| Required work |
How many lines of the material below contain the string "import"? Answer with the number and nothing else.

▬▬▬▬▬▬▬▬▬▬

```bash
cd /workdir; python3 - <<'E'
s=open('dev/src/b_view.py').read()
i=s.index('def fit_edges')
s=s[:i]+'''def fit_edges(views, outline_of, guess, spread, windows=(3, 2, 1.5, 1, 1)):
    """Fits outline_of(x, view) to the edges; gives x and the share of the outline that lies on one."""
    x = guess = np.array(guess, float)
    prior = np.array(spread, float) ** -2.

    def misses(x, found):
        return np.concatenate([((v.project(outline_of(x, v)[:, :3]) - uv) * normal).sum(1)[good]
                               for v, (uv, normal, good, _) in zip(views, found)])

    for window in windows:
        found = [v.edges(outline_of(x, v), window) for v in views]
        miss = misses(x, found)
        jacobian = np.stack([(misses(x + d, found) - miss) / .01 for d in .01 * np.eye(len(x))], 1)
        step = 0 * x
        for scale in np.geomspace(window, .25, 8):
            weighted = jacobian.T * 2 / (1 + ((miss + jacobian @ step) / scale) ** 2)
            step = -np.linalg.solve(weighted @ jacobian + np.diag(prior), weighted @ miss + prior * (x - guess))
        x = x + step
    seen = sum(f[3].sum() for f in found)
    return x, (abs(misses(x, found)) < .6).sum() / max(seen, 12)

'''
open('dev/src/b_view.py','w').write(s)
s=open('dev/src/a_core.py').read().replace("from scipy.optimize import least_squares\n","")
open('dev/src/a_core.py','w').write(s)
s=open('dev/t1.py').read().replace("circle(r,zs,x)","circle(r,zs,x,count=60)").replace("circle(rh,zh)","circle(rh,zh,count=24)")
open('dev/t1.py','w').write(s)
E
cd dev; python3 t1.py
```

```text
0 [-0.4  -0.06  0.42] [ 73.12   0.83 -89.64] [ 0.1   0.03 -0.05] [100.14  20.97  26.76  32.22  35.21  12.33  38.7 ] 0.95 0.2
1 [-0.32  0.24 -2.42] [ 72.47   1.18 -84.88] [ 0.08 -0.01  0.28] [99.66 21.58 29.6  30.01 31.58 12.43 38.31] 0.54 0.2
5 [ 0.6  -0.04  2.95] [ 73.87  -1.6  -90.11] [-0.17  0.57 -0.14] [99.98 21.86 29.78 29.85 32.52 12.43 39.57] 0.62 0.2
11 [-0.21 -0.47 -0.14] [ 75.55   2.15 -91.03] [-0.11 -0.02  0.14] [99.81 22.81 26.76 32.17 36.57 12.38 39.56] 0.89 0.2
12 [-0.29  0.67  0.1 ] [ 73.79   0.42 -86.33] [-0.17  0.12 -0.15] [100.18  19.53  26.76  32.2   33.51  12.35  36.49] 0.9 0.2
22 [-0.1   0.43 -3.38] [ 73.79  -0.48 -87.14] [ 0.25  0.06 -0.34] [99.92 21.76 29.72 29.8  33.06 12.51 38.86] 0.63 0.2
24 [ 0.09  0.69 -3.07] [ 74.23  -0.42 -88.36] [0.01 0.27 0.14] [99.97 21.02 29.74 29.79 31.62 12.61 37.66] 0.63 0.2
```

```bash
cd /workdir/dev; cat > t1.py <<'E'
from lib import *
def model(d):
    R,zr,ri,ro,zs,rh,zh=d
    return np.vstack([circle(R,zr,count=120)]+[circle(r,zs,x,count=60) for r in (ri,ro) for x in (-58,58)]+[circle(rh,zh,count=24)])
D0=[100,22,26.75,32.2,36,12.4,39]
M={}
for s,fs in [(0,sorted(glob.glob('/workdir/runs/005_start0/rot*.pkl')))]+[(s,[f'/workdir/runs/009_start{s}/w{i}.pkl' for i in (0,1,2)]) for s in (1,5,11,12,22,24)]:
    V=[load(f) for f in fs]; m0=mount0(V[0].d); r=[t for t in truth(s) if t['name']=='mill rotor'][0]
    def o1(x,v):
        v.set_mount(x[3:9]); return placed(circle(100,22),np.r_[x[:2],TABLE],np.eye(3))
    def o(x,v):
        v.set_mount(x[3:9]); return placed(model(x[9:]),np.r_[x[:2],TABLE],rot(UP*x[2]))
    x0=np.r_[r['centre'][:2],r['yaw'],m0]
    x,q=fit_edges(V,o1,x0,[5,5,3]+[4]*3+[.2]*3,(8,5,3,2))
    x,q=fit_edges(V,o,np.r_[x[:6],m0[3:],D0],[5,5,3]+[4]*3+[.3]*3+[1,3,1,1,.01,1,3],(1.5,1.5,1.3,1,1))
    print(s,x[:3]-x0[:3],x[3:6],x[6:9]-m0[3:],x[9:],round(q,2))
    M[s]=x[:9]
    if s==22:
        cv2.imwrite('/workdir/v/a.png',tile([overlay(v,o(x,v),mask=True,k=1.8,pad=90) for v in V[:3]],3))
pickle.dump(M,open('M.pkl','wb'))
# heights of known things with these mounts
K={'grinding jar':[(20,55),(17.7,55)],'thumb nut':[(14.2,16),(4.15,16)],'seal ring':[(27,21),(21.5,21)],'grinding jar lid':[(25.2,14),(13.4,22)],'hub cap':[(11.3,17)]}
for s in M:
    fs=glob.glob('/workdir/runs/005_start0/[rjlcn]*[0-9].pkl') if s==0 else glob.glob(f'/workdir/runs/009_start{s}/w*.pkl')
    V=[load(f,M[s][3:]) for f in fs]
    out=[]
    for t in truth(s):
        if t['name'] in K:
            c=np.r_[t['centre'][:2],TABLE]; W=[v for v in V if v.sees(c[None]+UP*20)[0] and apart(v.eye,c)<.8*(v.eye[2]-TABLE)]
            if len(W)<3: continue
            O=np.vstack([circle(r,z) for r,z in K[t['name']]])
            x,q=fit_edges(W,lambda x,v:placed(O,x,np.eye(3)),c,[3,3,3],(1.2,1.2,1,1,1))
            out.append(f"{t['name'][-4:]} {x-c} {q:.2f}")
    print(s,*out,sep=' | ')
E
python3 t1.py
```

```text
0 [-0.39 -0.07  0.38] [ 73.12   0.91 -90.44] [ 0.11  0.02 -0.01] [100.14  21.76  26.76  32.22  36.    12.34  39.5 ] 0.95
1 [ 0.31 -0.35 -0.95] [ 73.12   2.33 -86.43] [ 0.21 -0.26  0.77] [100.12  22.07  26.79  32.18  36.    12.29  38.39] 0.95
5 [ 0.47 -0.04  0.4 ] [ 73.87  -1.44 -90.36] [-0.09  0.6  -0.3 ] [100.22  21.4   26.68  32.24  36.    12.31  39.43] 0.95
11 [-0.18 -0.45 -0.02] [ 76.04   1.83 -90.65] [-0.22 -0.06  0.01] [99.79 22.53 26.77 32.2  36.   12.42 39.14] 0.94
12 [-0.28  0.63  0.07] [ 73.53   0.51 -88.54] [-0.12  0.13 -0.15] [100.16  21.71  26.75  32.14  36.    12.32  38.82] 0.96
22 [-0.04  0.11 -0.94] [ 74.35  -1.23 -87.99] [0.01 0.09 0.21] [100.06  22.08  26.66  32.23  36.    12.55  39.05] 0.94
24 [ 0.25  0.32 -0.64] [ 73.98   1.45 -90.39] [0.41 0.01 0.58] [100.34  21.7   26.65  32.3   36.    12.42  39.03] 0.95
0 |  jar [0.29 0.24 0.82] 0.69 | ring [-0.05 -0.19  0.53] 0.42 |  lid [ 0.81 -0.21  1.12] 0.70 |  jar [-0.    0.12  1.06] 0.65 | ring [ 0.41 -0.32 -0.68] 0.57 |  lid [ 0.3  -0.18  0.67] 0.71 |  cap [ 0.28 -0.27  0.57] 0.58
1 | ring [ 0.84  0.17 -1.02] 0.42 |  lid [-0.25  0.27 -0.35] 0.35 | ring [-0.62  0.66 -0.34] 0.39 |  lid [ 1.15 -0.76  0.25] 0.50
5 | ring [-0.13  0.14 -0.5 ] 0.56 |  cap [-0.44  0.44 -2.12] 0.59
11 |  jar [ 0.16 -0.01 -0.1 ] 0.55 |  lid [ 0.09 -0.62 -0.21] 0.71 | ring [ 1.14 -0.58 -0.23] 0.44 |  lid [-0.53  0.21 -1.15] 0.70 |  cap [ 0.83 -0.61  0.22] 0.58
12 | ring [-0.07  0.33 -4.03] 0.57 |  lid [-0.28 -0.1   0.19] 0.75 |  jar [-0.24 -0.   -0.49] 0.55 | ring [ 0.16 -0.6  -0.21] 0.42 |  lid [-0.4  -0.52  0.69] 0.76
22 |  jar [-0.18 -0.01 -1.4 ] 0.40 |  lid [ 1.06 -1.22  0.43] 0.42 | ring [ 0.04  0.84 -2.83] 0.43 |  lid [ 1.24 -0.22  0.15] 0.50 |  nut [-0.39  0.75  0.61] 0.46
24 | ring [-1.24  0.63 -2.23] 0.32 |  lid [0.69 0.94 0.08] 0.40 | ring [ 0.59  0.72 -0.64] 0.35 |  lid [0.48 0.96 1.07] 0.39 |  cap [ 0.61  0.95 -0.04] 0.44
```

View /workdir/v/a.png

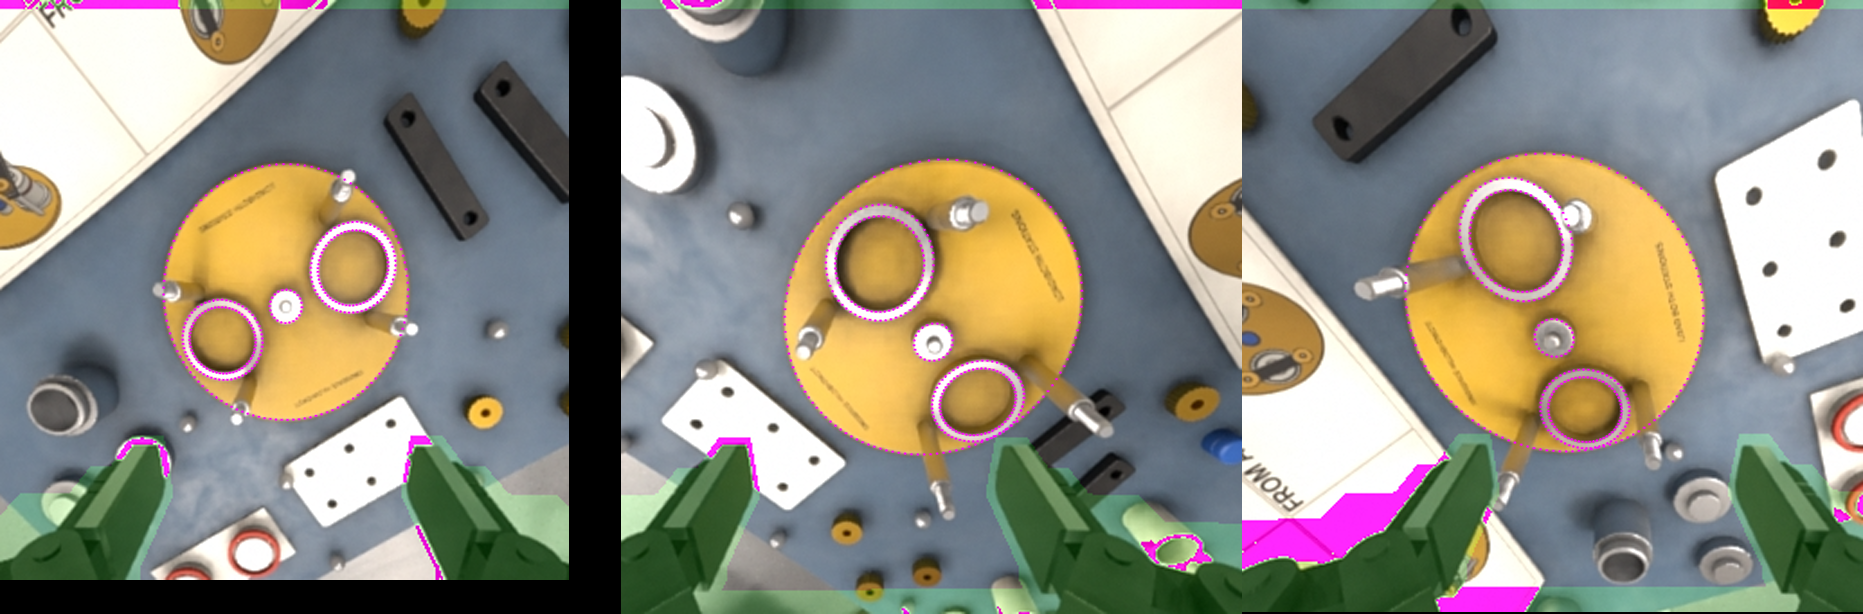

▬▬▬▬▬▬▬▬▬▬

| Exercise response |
2